В книгу вошли ранее издававшиеся повести Радия Погодина — «Мост», «Боль», «Дверь». Статья о творчестве Радия Погодина написана кандидатом филологических наук Игорем Смольниковым.http://ruslit.traumlibrary.net.


Сердце сержанта

В книге рассказывается история главного героя, который сталкивается с различными проблемами и препятствиями на протяжении всего своего путешествия. По пути он встречает множество второстепенных персонажей, которые играют важные роли в истории. Благодаря опыту главного героя книга исследует такие темы, как любовь, потеря, надежда и стойкость. По мере того, как главный герой преодолевает свои трудности, он усваивает ценные уроки жизни и растет как личность.


Саранча

Сергей Федорович Буданцев (1896–1939) — советский писатель, автор нескольких сборников рассказов, повестей и пьес. Репрессирован в 1939 году.Предлагаемый роман «Саранча» — остросюжетное произведение о событиях в Средней Азии.В сборник входят также рассказы С. Буданцева о Востоке — «Форпост Индии», «Лунный месяц Рамазан», «Жена»; о работе угрозыска — «Таракан», «Неравный брак»; о героях Гражданской войны — «Школа мужественных», «Боевая подруга».


Эскадрон комиссаров

Впервые почувствовать себя на писательском поприще Василий Ганибесов смог во время службы в Советской Армии.
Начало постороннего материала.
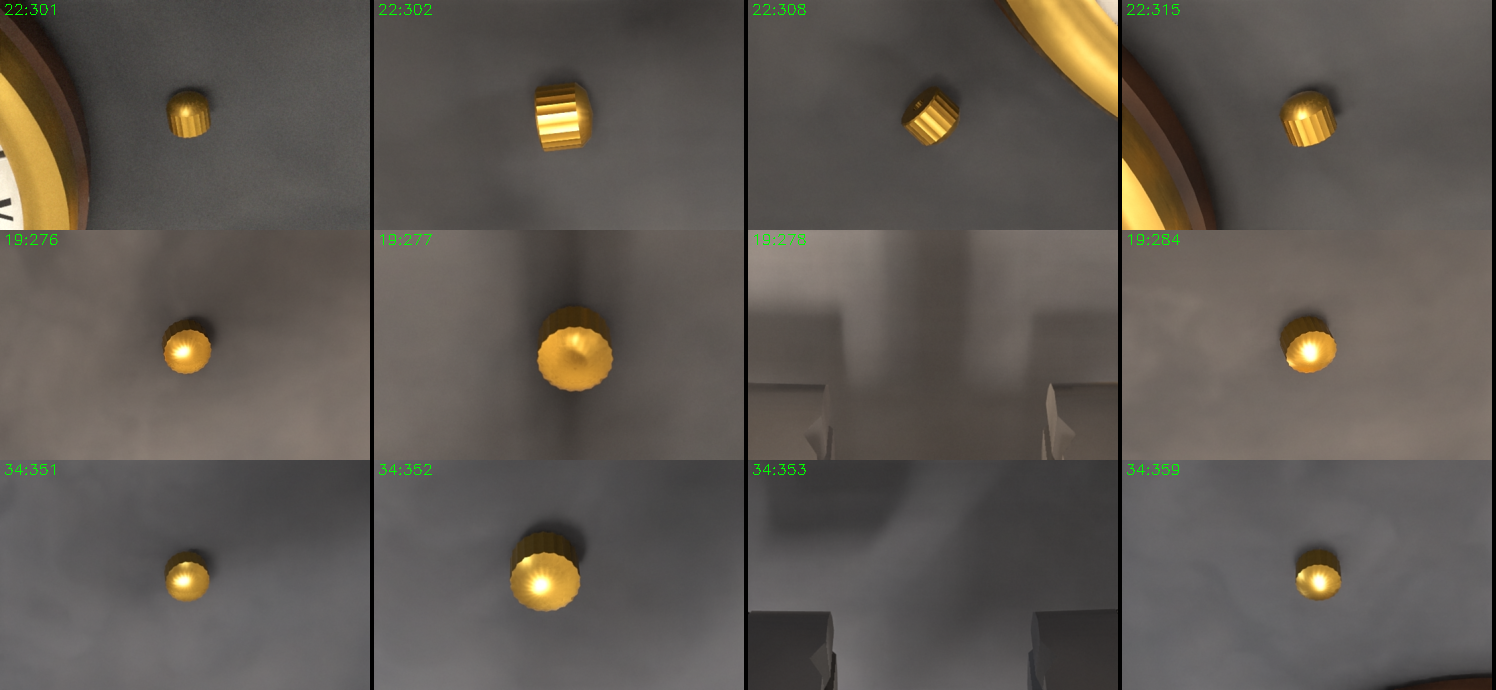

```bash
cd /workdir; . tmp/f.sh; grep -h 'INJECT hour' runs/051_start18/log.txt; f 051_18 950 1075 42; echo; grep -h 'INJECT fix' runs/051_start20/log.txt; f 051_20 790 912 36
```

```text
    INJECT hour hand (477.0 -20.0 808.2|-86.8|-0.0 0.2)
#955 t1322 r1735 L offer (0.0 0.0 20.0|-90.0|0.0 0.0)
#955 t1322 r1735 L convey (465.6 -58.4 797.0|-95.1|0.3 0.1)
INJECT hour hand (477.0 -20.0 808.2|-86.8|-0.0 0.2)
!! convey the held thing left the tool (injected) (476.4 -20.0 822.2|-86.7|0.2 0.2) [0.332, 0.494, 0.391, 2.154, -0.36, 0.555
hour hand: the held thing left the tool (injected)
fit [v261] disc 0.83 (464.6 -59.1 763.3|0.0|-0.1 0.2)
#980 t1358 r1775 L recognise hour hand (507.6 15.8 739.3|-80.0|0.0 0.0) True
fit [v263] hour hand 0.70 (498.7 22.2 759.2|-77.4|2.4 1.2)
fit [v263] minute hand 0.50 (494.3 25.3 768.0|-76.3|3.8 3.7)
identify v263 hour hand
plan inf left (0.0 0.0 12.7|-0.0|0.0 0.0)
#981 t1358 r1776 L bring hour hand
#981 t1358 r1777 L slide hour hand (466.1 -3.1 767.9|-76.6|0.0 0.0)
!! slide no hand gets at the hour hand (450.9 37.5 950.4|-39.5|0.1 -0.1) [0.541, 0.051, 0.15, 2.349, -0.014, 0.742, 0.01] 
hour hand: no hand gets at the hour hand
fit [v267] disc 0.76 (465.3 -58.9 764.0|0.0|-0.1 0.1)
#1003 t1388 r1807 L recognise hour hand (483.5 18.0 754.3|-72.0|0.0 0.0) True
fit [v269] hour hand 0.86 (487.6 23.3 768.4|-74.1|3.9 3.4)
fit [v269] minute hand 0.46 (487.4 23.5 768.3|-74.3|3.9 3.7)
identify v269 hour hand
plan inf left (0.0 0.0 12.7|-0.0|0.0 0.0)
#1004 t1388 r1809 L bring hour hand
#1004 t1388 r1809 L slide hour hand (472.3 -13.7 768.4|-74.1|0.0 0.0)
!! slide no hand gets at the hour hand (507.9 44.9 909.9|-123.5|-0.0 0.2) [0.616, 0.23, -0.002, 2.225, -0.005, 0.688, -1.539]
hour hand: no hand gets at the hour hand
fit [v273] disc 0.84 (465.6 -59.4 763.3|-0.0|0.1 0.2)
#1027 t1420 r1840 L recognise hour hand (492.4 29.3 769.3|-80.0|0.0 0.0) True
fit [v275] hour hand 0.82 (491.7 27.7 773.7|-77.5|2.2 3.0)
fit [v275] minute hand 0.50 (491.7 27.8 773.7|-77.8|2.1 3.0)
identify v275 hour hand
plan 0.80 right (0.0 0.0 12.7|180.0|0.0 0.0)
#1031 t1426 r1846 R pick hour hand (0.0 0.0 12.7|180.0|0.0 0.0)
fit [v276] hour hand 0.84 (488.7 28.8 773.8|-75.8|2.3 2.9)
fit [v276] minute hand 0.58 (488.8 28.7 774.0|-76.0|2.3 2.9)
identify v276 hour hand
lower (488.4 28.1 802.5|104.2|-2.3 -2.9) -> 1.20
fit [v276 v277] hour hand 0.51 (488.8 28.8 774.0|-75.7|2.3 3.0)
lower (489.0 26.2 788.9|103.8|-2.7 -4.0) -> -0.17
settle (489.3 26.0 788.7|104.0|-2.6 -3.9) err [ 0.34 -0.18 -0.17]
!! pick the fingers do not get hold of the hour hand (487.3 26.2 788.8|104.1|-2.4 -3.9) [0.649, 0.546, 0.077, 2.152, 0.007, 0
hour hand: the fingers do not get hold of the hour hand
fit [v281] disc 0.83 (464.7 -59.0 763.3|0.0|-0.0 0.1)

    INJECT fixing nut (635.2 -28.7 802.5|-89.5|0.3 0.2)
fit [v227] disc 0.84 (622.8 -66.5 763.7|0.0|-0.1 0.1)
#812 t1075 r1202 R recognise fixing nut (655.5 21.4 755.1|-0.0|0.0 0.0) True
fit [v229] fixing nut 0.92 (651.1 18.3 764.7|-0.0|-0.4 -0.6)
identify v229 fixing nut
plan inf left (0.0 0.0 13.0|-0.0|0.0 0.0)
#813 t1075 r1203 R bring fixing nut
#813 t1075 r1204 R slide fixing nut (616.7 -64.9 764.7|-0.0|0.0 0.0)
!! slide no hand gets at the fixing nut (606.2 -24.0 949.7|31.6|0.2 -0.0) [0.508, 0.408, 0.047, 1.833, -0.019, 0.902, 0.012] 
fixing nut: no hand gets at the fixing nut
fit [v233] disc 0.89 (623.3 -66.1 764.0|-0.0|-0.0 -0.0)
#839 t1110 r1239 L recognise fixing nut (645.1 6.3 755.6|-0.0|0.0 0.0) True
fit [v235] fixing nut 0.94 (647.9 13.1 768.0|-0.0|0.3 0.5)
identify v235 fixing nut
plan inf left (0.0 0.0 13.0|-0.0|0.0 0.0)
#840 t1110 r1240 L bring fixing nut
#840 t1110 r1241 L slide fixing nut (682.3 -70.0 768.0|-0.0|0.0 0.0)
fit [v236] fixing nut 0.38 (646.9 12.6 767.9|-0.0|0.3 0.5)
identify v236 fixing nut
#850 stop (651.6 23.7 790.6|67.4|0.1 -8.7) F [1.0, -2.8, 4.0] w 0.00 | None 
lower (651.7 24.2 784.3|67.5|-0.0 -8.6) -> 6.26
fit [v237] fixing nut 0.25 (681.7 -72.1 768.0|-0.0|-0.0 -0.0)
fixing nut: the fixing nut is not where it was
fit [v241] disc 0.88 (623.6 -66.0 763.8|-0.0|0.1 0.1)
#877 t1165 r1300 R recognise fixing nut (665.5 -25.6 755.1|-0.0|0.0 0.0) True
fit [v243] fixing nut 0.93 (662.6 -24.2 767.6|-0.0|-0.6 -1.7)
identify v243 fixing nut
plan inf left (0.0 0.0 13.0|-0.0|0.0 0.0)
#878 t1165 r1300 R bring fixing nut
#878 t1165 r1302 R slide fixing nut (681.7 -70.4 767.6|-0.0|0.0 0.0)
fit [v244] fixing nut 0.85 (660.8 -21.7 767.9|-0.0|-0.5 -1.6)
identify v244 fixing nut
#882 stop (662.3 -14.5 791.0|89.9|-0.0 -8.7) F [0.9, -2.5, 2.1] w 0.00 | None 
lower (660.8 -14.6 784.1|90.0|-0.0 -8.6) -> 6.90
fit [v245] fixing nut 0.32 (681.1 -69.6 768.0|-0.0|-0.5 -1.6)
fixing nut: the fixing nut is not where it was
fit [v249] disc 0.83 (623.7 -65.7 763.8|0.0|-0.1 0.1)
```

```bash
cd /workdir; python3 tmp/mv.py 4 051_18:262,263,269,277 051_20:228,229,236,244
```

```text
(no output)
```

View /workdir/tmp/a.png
Именно армия сделала его принципиальным коммунистом, в армии он стал и профессиональным писателем. Годы работы в Ленинградско-Балтийском отделении литературного объединения писателей Красной Армии и Флота, сотрудничество с журналом «Залп», сама воинская служба, а также определённое дыхание эпохи предвоенного десятилетия наложили отпечаток на творчество писателя, в частности, на его повесть «Эскадрон комиссаров», которая была издана в 1931 году и вошла в советскую литературу как живая страница истории Советской Армии начала 30-х годов.Как и другие военные писатели, Василий Петрович Ганибесов старался рассказать в своих ранних повестях и очерках о службе бойцов и командиров в мирное время, об их боевой учёбе, идейном росте, политической закалке и активном, деятельном участии в жизни страны.Как секретарь партячейки Василий Ганибесов постоянно заботился о идейно-политическом и творческом росте своих товарищей по перу: считал необходимым поднять теоретическую подготовку всех писателей Красной Армии и Флота, организовать их профессиональную учёбу, систематически проводить дискуссии, литературные диспуты, создавать даже специальные курсы военных литераторов и широко практиковать творческие отпуска для авторов военной тематики.


Обвал

В книге рассказывается история главного героя, который сталкивается с различными проблемами и препятствиями на протяжении всего своего путешествия. По пути он встречает множество второстепенных персонажей, которые играют важные роли в истории. Благодаря опыту главного героя книга исследует такие темы, как любовь, потеря, надежда и стойкость. По мере того, как главный герой преодолевает свои трудности, он усваивает ценные уроки жизни и растет как личность.